POSMAKASSAR.COM – Rendahnya rasio penerimaan pajak membuat target perolehan pajak di Kota Makassar negatif dari target, dan minusnya pencapaian penerimaan pajak di Kota Makassar diprediksi bakal terjadi tahun ini.

Kepala Badan Pendapatan Daerah (Bapenda) Kota Makassar, Irwan Adnan menilai menurunnya perolehan pajak itu disebabkan oleh beberapa faktor, salah satunya banyaknya wajib pajak yang tidak taat membayar pajak.

“Ini akan kita evaluasi terus, di tahap pertama kan sudah ada Rp 500 miliar. Dan, masih ada tahap kedua dan ketiga. Sistem penarikan pajak juga berbeda sistemnya,” kata Irwan, di Hotel Singgasana Jalan Kajolalido, Rabu (14/8/2019).

Salah satu menurunnya perolehan pajak tersebut, kata dia, karena para pengusaha lokal di Makassar masih banyak yang tidak taat pajak. Sebaliknya, para pengusaha besar dan frenchise justru menjadi wajib pajak yang taat akan kewajiban pajaknya.

“Justru pengusaha lokal seperti penjual coto dan sop saudara yang bertebaran dimana-mana, malah yang tidak patuh membayar pajak. Ada ji juga membayar tetapi lebih banyak yang tidak bayar pajaknya,” katanya.

Meski demikian, pihaknya masih koperatif dan berharap para pengusaha lokal itu bisa menyadari kewajibannya untuk taat membayar pajaknya.

“Kita masih terus berupaya untuk memberikan pemahaman yang lebih baik tentunya, dengan memberikan pembinaan. Akan tetapi jika itu terus berlanjut, tentu kita akan lakukan tindakan tegas juga pada akhirnya,” pungkasnya

Menurutnya, dalam waktu dekat pihaknya bakal merilis beberapa restoran dan hotel yang sudah membayar bagus dan yang belum. Hal itu, kata dia, sebagai bentuk apresiasi sekaligus menjadi teguran.
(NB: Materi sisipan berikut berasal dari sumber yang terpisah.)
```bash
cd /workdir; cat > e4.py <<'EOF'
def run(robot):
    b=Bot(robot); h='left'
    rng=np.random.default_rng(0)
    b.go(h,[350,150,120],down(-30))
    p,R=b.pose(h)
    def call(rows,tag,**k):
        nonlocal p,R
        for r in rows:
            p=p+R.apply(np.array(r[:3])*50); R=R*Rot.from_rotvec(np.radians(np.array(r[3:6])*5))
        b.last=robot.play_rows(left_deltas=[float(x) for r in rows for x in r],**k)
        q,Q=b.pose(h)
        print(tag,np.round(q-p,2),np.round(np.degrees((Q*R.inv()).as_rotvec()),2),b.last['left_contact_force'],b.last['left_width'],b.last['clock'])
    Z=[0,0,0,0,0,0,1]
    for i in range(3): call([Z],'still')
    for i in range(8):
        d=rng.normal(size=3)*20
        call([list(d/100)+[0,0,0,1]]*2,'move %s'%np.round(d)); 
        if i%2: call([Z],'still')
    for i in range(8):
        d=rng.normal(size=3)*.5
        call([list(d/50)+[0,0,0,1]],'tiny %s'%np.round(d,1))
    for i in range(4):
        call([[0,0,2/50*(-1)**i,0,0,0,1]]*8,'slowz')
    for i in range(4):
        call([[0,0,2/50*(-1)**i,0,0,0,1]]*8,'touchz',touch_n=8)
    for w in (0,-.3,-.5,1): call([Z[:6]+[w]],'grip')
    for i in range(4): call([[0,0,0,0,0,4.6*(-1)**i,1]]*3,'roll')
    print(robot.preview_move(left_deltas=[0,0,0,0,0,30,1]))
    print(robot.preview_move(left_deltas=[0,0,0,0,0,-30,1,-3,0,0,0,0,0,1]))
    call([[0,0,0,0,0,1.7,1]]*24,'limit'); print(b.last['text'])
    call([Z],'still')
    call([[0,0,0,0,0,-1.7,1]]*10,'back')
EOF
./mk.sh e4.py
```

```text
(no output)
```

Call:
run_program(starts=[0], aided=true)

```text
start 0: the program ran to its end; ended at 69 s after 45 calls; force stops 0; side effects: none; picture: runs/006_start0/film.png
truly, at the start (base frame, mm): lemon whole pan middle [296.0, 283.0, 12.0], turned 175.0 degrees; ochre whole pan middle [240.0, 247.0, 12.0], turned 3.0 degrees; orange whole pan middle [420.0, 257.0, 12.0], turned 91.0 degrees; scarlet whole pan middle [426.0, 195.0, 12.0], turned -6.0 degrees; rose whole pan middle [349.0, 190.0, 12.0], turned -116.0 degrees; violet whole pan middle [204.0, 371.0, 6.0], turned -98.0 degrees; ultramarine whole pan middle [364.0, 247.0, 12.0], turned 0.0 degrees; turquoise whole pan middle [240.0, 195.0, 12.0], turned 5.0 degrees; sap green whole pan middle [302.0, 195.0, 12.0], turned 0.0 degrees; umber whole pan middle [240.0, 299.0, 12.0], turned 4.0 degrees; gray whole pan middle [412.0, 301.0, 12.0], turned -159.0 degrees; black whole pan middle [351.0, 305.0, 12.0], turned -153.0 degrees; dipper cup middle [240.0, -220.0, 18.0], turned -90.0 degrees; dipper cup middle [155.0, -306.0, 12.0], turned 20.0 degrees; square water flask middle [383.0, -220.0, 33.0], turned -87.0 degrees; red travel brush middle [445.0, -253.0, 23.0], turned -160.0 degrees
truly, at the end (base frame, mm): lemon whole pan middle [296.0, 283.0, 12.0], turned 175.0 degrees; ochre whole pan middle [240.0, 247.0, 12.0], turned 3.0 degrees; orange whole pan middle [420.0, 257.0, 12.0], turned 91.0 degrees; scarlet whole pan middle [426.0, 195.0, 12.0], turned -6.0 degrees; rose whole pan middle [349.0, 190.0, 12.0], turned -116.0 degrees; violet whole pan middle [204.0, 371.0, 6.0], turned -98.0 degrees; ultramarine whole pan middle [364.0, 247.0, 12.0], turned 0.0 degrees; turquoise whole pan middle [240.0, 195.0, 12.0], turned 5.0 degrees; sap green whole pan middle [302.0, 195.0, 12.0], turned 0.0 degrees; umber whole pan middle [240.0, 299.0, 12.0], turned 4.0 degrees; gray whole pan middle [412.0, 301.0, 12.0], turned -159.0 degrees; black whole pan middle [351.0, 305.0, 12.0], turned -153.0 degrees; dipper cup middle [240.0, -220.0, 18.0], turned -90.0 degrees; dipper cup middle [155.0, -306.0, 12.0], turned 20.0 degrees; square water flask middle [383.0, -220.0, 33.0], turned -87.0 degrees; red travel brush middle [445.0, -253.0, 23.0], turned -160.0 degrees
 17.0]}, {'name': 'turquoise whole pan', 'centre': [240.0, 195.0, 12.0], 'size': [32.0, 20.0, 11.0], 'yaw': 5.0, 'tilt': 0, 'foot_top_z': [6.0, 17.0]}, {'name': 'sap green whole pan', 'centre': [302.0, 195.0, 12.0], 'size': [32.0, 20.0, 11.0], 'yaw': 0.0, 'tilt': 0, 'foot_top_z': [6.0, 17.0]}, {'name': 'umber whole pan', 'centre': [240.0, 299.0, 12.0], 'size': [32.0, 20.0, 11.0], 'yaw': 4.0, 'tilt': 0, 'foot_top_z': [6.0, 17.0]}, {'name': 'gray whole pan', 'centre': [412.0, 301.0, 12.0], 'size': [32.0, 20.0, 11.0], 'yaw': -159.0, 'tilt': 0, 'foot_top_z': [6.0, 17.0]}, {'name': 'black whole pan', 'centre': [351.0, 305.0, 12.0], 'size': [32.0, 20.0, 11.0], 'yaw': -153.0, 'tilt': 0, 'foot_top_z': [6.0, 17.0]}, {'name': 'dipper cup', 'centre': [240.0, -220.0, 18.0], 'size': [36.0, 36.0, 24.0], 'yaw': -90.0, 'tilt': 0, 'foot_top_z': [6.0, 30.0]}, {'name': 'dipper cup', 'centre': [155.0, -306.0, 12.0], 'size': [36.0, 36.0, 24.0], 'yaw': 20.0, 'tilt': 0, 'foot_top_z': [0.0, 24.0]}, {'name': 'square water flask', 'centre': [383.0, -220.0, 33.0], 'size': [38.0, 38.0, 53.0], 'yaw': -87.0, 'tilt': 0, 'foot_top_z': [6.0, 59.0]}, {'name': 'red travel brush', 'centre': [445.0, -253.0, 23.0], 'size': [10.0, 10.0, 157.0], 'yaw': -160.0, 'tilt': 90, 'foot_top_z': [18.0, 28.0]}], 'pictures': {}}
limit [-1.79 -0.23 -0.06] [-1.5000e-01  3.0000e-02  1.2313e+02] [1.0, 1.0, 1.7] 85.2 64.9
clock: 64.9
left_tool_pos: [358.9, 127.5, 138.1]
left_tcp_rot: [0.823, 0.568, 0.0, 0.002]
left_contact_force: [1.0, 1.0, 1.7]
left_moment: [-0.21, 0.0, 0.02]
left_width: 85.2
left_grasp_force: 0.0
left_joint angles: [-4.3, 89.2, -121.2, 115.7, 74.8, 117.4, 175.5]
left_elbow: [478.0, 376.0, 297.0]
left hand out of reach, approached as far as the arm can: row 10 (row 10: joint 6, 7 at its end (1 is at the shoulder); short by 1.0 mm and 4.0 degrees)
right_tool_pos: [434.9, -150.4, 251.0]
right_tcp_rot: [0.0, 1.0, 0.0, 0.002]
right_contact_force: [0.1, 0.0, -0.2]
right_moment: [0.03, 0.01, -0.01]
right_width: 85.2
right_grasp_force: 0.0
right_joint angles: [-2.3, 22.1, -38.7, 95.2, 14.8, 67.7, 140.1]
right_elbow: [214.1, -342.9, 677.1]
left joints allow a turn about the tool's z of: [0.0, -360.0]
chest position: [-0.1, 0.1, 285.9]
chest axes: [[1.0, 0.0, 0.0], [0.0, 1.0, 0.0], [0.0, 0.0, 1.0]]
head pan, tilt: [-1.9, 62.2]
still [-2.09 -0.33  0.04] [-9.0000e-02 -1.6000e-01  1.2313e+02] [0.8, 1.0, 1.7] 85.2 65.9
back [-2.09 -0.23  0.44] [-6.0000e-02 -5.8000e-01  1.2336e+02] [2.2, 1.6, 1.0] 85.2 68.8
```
Sementara, Kepala Kejaksaan Negeri (Kajari) Makassar, Dicky Rachmat Raharjo mengaku siap melakukan pendampingan kepada Pemerintah Kota dalam hal mengoptimalkan PAD Makassar.

“Selama ini Kejaksaan turut berperan aktif juga mendampingi pemerintah kota terutama Bapenda. Namun, selama ini sifatnya masih tidak langsung,” ujar Dicky.

Dengan adanya MoU kali ini, katanya, dia berharap pendampingan jaksa pengacara negara ini bisa lebih cepat.

Melihat nama-nama hotel, restoran, hiburan, dan tempat parkiran yang banyak menunggak membayar pajak, dia mengatakan selalu siap bila diperlukan.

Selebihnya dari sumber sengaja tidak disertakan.